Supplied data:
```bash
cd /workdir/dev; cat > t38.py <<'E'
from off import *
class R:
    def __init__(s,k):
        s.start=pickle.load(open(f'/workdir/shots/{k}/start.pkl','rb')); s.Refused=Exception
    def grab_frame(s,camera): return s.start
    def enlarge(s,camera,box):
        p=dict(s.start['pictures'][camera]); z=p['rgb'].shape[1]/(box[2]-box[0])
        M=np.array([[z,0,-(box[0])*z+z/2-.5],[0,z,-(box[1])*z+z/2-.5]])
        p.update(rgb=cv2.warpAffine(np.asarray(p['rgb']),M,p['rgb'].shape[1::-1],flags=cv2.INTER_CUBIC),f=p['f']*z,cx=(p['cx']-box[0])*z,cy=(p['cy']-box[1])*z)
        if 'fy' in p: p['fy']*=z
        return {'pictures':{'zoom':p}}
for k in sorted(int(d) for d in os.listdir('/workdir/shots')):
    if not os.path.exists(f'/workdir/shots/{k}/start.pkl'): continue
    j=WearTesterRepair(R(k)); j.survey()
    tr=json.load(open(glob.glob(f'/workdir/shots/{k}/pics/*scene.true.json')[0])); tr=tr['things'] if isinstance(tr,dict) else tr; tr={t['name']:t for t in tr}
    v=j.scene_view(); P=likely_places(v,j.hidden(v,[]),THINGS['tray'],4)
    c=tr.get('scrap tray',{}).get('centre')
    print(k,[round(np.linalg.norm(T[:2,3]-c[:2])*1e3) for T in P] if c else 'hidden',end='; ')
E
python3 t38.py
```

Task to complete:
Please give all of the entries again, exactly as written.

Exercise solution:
```bash
cd /workdir/dev; cat > t38.py <<'E'
from off import *
class R:
    def __init__(s,k):
        s.start=pickle.load(open(f'/workdir/shots/{k}/start.pkl','rb')); s.Refused=Exception
    def grab_frame(s,camera): return s.start
    def enlarge(s,camera,box):
        p=dict(s.start['pictures'][camera]); z=p['rgb'].shape[1]/(box[2]-box[0])
        M=np.array([[z,0,-(box[0])*z+z/2-.5],[0,z,-(box[1])*z+z/2-.5]])
        p.update(rgb=cv2.warpAffine(np.asarray(p['rgb']),M,p['rgb'].shape[1::-1],flags=cv2.INTER_CUBIC),f=p['f']*z,cx=(p['cx']-box[0])*z,cy=(p['cy']-box[1])*z)
        if 'fy' in p: p['fy']*=z
        return {'pictures':{'zoom':p}}
for k in sorted(int(d) for d in os.listdir('/workdir/shots')):
    if not os.path.exists(f'/workdir/shots/{k}/start.pkl'): continue
    j=WearTesterRepair(R(k)); j.survey()
    tr=json.load(open(glob.glob(f'/workdir/shots/{k}/pics/*scene.true.json')[0])); tr=tr['things'] if isinstance(tr,dict) else tr; tr={t['name']:t for t in tr}
    v=j.scene_view(); P=likely_places(v,j.hidden(v,[]),THINGS['tray'],4)
    c=tr.get('scrap tray',{}).get('centre')
    print(k,[round(np.linalg.norm(T[:2,3]-c[:2])*1e3) for T in P] if c else 'hidden',end='; ')
E
python3 t38.py
```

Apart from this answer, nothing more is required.